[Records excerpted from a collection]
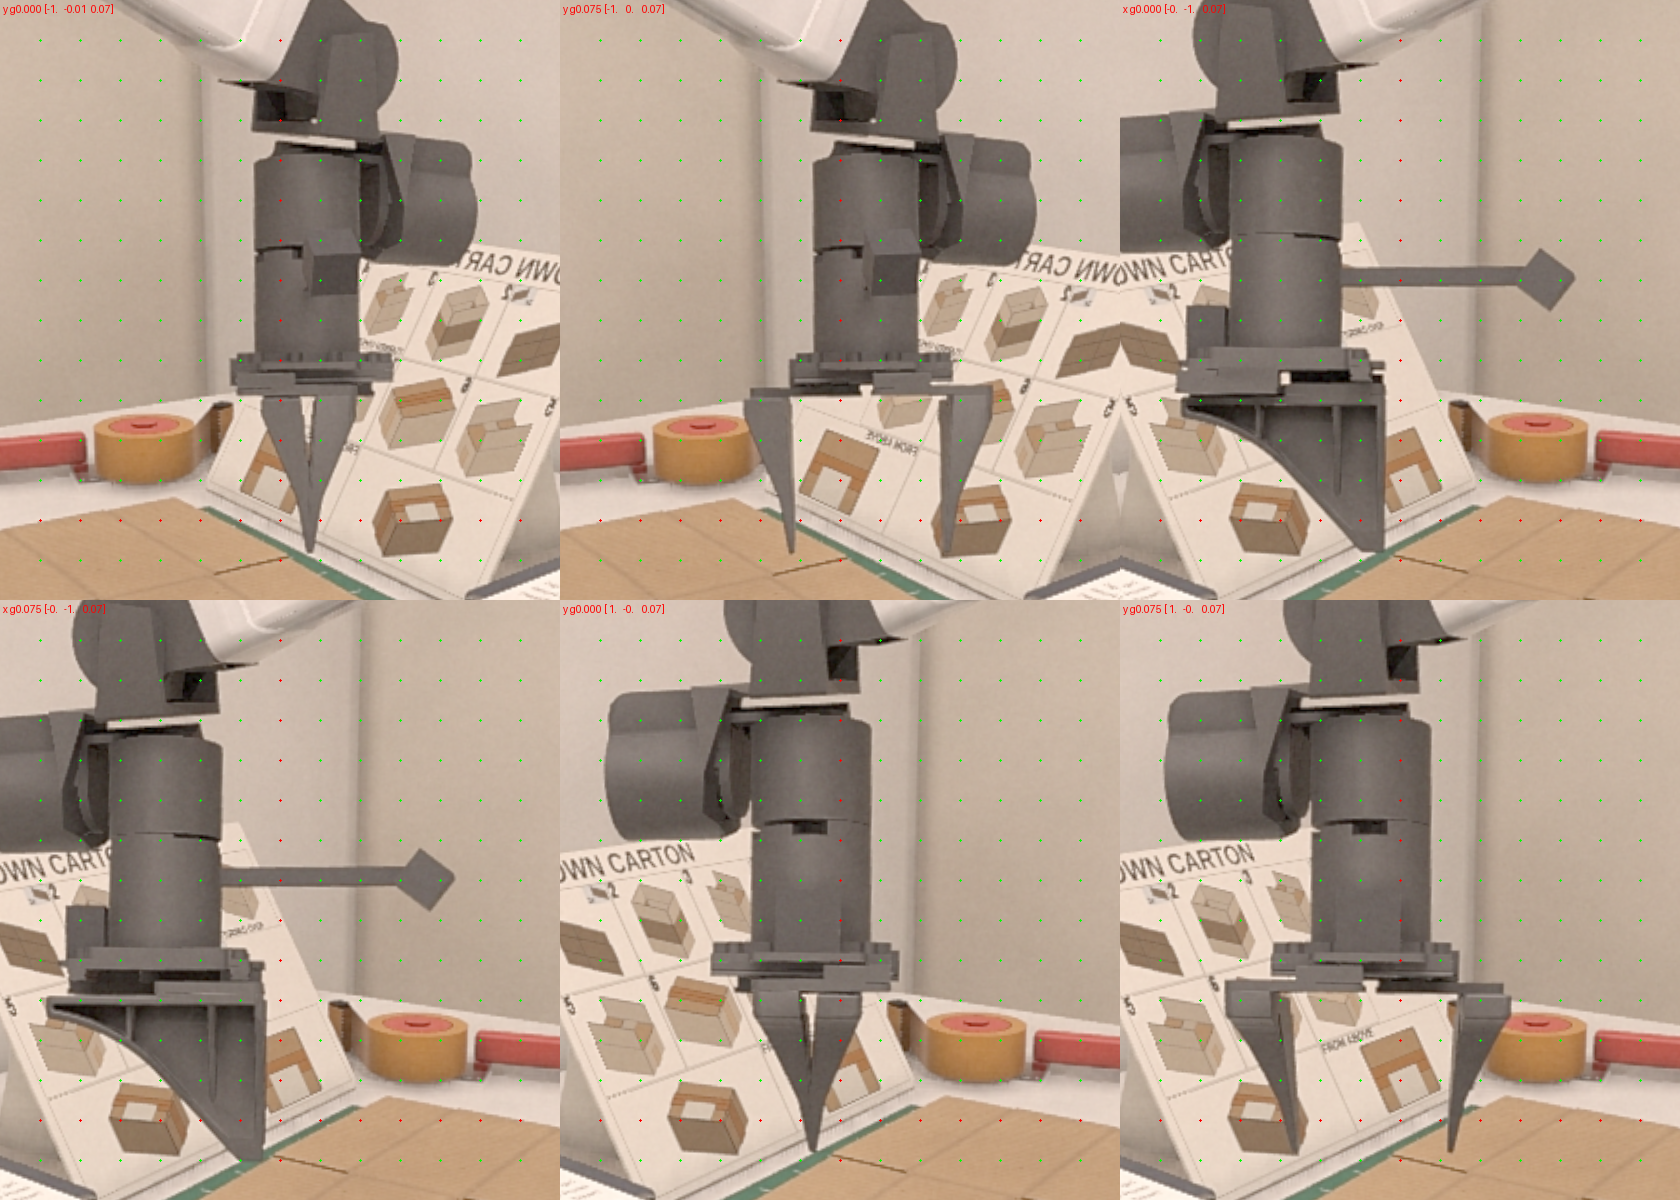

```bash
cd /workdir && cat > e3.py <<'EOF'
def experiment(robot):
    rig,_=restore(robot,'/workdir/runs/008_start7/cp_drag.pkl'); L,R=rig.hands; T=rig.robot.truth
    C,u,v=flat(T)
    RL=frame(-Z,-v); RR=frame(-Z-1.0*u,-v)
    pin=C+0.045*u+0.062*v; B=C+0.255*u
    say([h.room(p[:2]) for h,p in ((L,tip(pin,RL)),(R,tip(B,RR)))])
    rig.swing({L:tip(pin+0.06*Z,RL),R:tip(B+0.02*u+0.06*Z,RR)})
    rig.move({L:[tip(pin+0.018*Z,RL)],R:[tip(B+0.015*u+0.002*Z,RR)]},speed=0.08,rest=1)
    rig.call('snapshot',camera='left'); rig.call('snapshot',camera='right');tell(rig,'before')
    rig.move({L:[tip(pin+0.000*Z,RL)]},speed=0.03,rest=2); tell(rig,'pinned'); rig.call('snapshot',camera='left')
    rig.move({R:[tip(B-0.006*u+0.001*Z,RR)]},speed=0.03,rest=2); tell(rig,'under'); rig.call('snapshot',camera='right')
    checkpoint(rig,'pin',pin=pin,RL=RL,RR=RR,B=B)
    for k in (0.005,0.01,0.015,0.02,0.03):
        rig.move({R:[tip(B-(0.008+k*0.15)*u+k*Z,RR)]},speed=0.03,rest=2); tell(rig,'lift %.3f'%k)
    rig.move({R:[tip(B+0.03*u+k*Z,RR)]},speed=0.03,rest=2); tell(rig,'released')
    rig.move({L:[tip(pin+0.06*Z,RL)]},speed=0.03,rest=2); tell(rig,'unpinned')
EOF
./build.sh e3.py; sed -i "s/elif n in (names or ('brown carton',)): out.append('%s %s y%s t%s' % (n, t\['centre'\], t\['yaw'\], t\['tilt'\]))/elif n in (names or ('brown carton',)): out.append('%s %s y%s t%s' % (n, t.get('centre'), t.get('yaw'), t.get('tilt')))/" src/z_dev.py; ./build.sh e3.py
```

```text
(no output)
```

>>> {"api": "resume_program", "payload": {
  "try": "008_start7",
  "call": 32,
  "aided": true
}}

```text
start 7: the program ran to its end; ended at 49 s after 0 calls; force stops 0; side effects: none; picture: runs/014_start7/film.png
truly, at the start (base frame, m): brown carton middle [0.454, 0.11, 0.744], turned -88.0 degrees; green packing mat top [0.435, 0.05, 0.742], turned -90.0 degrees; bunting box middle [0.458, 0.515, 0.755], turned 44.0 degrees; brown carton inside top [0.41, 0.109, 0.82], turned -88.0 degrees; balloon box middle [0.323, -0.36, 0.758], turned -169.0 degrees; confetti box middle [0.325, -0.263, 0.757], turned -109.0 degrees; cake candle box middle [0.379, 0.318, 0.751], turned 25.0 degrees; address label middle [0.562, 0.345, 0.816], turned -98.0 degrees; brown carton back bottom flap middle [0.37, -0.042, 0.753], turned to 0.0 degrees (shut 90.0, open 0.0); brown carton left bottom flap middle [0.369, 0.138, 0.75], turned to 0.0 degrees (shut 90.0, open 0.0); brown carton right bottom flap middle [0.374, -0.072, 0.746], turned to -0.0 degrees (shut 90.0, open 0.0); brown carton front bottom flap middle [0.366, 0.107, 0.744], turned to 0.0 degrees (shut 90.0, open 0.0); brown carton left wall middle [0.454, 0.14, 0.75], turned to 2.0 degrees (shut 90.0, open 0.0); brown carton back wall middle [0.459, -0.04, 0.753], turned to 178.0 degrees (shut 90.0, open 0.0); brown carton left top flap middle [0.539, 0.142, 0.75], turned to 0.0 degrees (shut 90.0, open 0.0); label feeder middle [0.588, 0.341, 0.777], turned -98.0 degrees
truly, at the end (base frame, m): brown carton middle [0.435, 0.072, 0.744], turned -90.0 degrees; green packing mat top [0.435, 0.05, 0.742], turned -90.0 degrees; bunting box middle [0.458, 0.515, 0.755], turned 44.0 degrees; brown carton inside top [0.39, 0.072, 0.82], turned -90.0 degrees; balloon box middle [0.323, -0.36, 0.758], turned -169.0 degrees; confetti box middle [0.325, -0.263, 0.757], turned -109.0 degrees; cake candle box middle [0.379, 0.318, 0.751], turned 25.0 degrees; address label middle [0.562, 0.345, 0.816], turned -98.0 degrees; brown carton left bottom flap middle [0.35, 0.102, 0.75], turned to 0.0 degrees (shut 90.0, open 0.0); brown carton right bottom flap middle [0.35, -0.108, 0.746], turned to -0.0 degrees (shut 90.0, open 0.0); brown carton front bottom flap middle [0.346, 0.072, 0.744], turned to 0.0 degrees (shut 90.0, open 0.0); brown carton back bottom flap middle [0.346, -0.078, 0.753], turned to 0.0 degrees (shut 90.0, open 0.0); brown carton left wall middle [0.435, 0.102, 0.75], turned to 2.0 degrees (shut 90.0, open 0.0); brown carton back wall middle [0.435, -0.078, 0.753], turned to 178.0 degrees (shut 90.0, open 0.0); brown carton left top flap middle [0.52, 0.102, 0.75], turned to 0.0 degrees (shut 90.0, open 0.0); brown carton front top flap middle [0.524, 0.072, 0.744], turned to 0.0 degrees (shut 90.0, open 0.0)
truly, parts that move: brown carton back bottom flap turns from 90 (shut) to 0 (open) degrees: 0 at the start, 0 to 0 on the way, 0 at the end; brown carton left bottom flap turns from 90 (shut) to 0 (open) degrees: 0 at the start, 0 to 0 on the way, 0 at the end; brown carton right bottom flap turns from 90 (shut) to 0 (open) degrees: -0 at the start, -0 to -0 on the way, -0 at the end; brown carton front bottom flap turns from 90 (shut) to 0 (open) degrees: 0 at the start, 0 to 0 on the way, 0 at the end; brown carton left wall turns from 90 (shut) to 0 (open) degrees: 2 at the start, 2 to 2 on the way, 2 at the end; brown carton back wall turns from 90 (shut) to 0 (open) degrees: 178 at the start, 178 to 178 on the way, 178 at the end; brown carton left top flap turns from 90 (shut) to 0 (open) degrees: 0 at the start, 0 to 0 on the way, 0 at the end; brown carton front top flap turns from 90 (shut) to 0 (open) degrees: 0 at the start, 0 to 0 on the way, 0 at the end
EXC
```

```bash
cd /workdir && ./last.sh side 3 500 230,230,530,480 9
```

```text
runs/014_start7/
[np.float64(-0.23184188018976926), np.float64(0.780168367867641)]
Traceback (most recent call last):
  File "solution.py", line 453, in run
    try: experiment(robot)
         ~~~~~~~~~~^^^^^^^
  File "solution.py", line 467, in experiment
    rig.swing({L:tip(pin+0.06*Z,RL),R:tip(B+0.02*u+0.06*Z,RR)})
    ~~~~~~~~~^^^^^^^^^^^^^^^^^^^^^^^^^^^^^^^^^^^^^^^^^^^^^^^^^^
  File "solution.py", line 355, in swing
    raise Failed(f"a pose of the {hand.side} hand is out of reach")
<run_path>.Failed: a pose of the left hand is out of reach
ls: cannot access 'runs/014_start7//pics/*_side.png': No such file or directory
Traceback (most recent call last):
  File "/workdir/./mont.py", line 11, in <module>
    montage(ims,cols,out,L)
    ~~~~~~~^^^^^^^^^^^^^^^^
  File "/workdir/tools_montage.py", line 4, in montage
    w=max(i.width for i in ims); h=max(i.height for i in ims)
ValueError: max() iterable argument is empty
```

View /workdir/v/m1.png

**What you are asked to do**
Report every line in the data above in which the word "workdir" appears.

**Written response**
cd /workdir && cat > e3.py <<'EOF'
    rig,_=restore(robot,'/workdir/runs/008_start7/cp_drag.pkl'); L,R=rig.hands; T=rig.robot.truth
cd /workdir && ./last.sh side 3 500 230,230,530,480 9
  File "/workdir/./mont.py", line 11, in <module>
  File "/workdir/tools_montage.py", line 4, in montage
View /workdir/v/m1.png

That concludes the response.